Поля не выдержала. Она не могла больше видеть эту стиснутую в кулак руку.
— Кто это вам сделал? — спросила она Диаса Питара, указывая на его правую руку.
— Никто, — просто ответил Диас Питар. — Я сам.
— Сами? Но зачем? — воскликнула девушка.
— В тот день, когда альбиносы бросили меня в этот храм, я поклялся, что буду бороться с ними не на жизнь, а на смерть. В знак этой клятвы я сжал кулак, чтобы не разжимать его до тех лор, пока мой народ не вздохнёт свободно. Я думал так: всё хорошее и нужное мы делаем правой рукой: едим, пишем, собираем рис, обтёсываем камень. А разве борьба с врагом твоего народа — не нужное и не прекрасное дело?
— Да, — согласилась Поля. — Но для чего такая пытка?

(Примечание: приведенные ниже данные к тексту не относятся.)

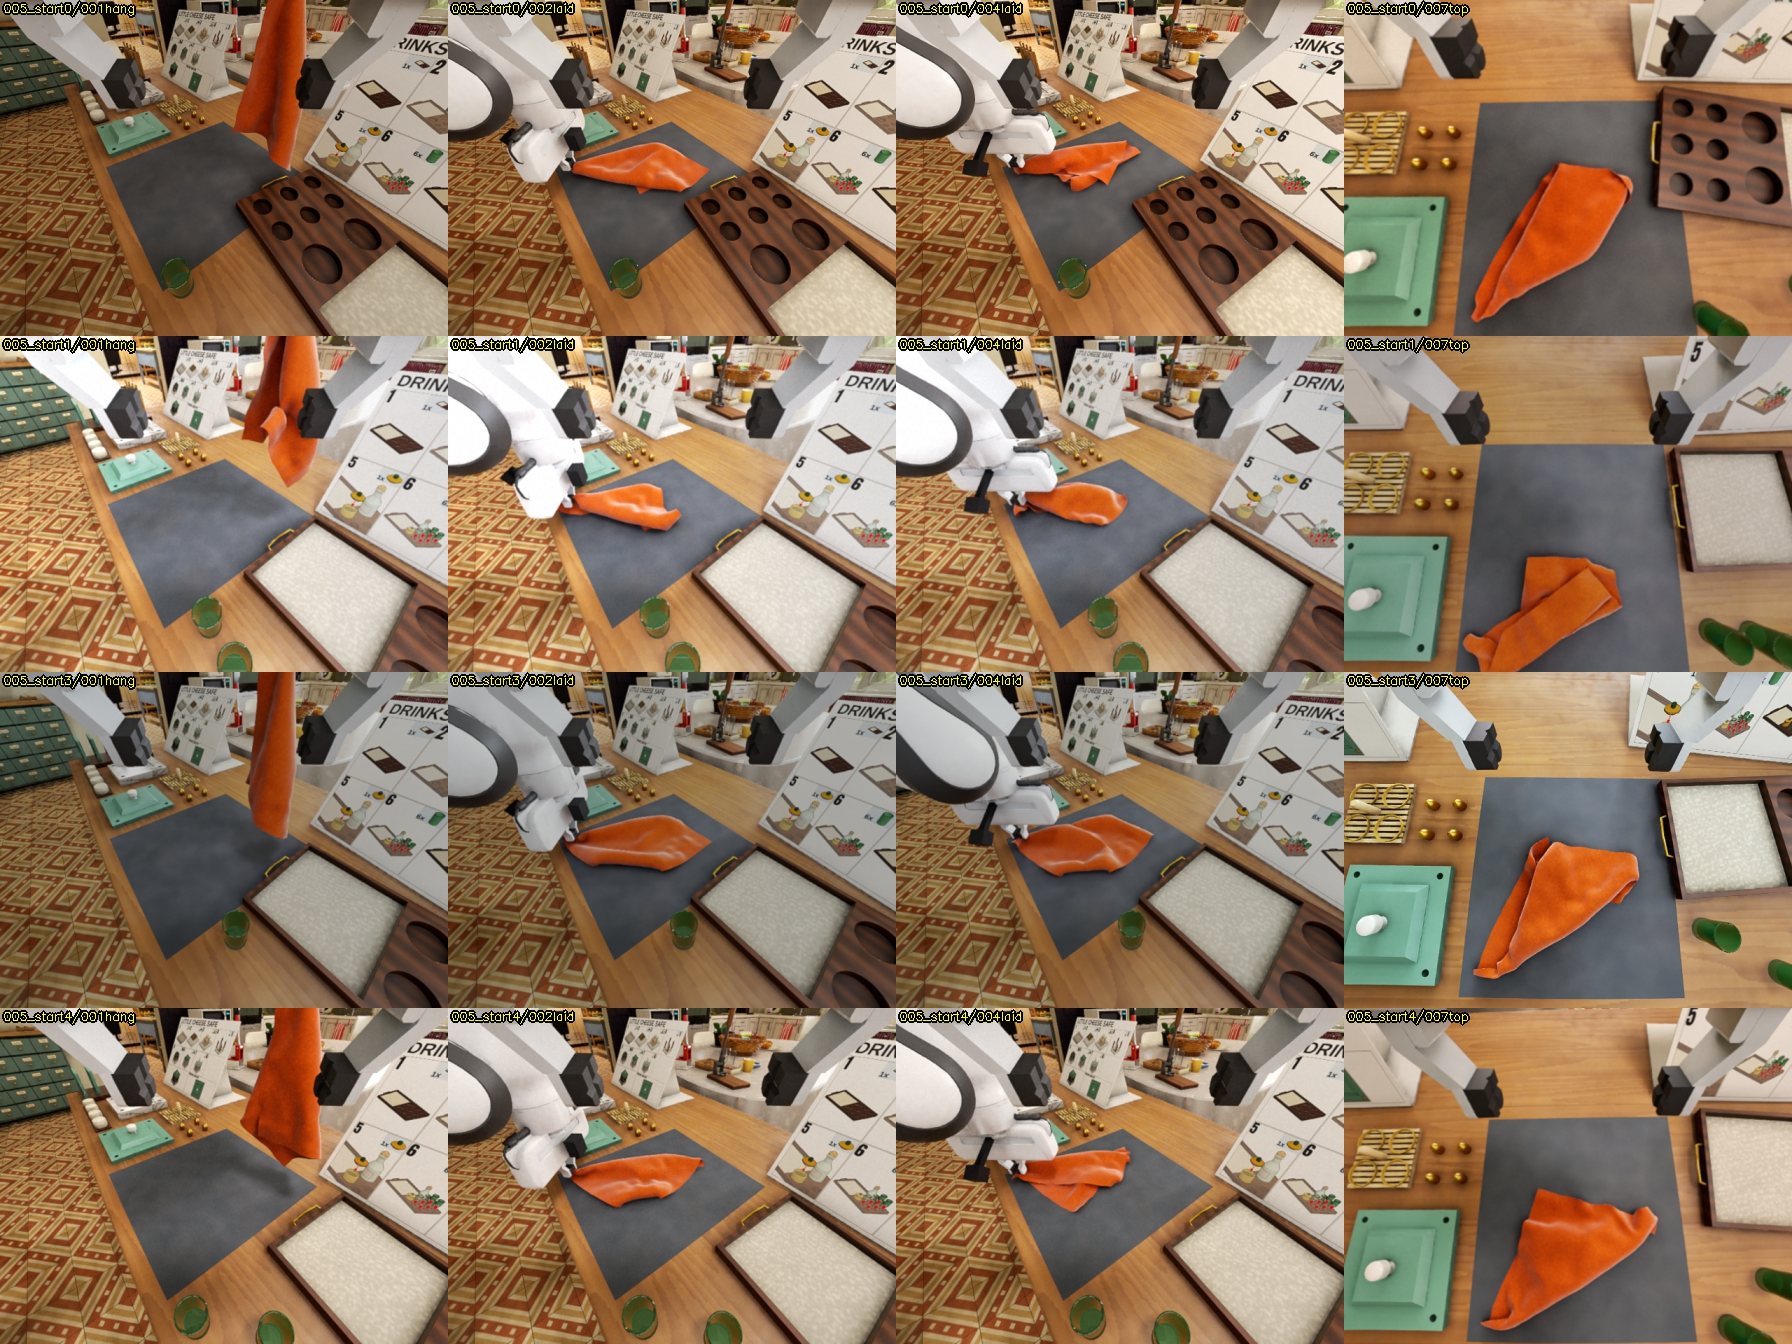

— Боль в руке напоминает мне о боли моего народа, — сказал Диас Питар. — Она напоминает также о том, что борьба никогда не бывает лёгкой, что она не обходится без крови и страданий. Я не терял времени даром. Я готовился сам и готовил свой народ к будущей борьбе. Мы научились переносить казалось бы нестерпимую боль, мы можем без содрогания стоять между четырьмя огнями, умеем стоять на голове или балансировать на неимоверной высоте, не боясь потерять равновесие. Мы умеем задерживать дыхание, когда это нужно. Мы можем обходиться без пищи и питья столько времени, сколько нужно для того, чтобы молодой месяц стал полным.
— Если у смуглолицего народа такие выносливые воины, почему же он не восстаёт против альбиносов? — спросил Максим.
— Вскоре он восстанет, — ответил Диас Питар.
Потянулись дни, однообразные, долгие и тоскливые. Диас Питар каждый день царапал что-то на пальмовом листе, молился, делал физические упражнения, среди которых, между прочим, был и опасный подъём почти под самый купол центрального нефа храма, и время для него проходило незаметно.